"The Land and Water Conservation Fund is critically important to the American economy and our way of life. I support legislation that will guarantee full funding for this program. The livelihoods of many Americans and the health of our land and water depend on it."

- Jon Fosgitt, forester
Cold Springs Forestry,




Conservation Leaders React to Trump Administration Plan to Slash America’s Most Important Conservation and Recreation Program
WASHINGTON, DC – The Trump Administration’s budget framework released today proposed a drastic reduction in funding for America’s irreplaceable natural resources, specifically targeting  America’s most important conservation and outdoor recreation program, the Land and Water Conservation Fund (LWCF).  Conservation leaders from the LWCF Coalition reacted to the Trump administration’s reckless budget proposal, which jeopardizes our national parks and puts all of America’s public lands at risk.  
“The Administration’s extreme proposal to wipe out the funding that protects our national parks and other national lands is completely out of step with America’s values,” said Will Rogers, President of the Trust for Public Land.  “The conservation of our national parks and outdoor heritage has always been an area of bipartisan agreement and overwhelming public support.  Our public lands are a defining aspect of our national character – providing access for people to hunt, fish, hike, camp, experience the incomparable American landscape, and participate in our robust outdoor recreation economy.  This harmful budget proposal will pull the rug out from under landowners and communities alike.  Conservationists and outdoor enthusiasts across the country must speak out and oppose this attack on America’s public lands.”   
The Administration’s budget proposes an unsustainable twelve percent cut to already-underfunded public land management and protection budgets.  Moreover, it makes clear that some essential programs would be hit with far bigger reductions that would have devastating, irreversible consequences.  The proposed cuts to LWCF would virtually eliminate funding to protect national parks, battlefields, and other national lands, and would frustrate efforts to secure public access for sportsmen and recreationists. For more than 50 years, these programs have delivered on-the-ground conservation achievements to every state in the union and have provided particularly necessary benefits to rural America and the small communities that depend upon the hunting, fishing and outdoor recreation economy for economic development.

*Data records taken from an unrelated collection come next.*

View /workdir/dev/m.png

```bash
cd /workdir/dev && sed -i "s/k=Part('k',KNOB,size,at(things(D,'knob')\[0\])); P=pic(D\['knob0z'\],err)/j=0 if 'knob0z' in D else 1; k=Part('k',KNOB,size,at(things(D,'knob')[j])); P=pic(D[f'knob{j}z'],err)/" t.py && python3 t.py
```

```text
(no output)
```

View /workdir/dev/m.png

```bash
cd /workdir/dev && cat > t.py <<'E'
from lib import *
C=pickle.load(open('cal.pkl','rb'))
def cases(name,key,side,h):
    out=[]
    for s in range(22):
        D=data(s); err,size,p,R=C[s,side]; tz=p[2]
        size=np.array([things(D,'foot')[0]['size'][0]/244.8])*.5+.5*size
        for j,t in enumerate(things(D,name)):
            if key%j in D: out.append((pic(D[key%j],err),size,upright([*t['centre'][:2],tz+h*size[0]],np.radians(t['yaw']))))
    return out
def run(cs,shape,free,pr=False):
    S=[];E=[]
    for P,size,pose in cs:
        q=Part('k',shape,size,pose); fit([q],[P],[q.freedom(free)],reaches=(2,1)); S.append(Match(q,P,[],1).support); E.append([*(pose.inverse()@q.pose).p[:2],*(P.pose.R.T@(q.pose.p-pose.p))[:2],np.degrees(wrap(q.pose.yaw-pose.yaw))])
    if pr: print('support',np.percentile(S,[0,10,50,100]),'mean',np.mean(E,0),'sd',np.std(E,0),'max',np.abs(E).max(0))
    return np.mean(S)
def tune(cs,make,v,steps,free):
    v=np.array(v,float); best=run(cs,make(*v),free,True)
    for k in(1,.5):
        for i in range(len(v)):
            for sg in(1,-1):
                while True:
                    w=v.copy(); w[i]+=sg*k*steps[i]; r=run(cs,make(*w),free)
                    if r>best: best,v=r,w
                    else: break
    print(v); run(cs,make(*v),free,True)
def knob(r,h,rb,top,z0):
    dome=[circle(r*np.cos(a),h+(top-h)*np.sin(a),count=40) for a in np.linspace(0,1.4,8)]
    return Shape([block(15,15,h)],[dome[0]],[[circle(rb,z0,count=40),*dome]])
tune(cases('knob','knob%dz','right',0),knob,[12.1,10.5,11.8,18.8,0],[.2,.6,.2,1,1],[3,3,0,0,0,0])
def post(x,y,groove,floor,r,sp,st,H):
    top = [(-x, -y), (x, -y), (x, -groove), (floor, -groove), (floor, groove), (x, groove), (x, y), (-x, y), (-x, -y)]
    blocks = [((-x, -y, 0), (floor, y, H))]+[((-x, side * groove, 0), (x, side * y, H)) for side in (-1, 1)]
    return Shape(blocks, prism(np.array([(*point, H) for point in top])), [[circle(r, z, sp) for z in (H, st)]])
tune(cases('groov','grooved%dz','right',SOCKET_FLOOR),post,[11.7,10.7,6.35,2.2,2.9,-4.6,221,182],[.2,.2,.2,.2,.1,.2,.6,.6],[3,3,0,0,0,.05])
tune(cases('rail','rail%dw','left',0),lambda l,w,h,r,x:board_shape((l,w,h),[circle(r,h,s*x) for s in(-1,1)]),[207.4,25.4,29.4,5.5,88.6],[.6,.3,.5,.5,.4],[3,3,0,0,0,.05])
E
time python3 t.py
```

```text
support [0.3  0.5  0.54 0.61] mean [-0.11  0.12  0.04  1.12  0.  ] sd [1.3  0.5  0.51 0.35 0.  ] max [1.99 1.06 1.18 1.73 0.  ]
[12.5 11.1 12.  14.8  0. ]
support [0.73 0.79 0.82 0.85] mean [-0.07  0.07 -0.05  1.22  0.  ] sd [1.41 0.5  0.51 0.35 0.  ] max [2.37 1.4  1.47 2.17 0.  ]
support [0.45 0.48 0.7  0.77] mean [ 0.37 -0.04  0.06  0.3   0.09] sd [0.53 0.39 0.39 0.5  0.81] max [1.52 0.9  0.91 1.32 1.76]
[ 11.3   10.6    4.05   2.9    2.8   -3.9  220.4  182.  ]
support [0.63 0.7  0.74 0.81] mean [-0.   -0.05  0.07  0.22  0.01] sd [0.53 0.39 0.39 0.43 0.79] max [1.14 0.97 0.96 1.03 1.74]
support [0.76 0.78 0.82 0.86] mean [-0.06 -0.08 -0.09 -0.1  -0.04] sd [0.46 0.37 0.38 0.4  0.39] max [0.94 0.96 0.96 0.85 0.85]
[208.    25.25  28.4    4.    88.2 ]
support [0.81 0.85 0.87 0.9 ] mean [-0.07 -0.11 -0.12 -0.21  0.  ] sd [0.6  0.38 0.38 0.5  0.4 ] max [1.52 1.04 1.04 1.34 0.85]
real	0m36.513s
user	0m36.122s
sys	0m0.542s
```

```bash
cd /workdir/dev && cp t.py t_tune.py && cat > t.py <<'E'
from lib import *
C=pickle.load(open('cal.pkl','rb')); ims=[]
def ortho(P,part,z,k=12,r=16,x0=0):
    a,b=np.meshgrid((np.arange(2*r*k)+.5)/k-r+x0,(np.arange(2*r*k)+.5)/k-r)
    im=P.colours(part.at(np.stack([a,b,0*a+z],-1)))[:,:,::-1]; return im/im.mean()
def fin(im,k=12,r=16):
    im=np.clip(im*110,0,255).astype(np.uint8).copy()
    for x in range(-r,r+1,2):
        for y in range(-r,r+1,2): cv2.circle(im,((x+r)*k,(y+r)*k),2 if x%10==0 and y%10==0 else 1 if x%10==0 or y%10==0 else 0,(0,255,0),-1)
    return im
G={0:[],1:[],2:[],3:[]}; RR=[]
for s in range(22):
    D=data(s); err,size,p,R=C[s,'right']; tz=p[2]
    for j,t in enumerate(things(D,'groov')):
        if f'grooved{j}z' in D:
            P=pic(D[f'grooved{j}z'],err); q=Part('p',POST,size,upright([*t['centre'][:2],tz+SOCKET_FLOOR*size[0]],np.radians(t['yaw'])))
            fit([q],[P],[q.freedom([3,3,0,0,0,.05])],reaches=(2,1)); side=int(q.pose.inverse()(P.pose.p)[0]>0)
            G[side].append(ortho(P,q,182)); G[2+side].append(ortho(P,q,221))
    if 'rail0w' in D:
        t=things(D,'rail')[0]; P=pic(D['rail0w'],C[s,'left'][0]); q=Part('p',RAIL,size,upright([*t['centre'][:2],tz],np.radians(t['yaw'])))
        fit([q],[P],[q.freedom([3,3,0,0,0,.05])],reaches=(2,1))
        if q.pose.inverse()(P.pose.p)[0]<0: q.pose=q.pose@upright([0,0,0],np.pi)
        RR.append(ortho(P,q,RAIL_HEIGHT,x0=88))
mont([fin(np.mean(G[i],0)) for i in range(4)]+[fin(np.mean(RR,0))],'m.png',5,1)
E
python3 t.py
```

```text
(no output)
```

Recent LWCF funding has secured vital protections and access for Grand Teton and Rocky Mountain National Parks, Gettysburg National Military Park, and other iconic American places.  Critical now-or-never needs remain all across the country, including key sites along the Appalachian Trail, Volcanoes National Park in Hawaii, and Montana’s Lolo National Forest.    
“Cuts of this magnitude to LWCF would do real, irreversible damage to the national parks and public lands that Americans care so deeply about and depend on for close-to-home outdoor recreation,” said Jamie Williams, the President of the Wilderness Society.  “Moreover, LWCF is not funded by taxpayer dollars but from fees collected from offshore oil and gas extraction.  These cuts would siphon off dedicated conservation dollars for unrelated spending, breaking a 50-year-old promise to the American people that the royalties generated from offshore oil and gas drilling are reinvested into protecting our National Parks, providing hunting and fishing access, trails and open spaces.”  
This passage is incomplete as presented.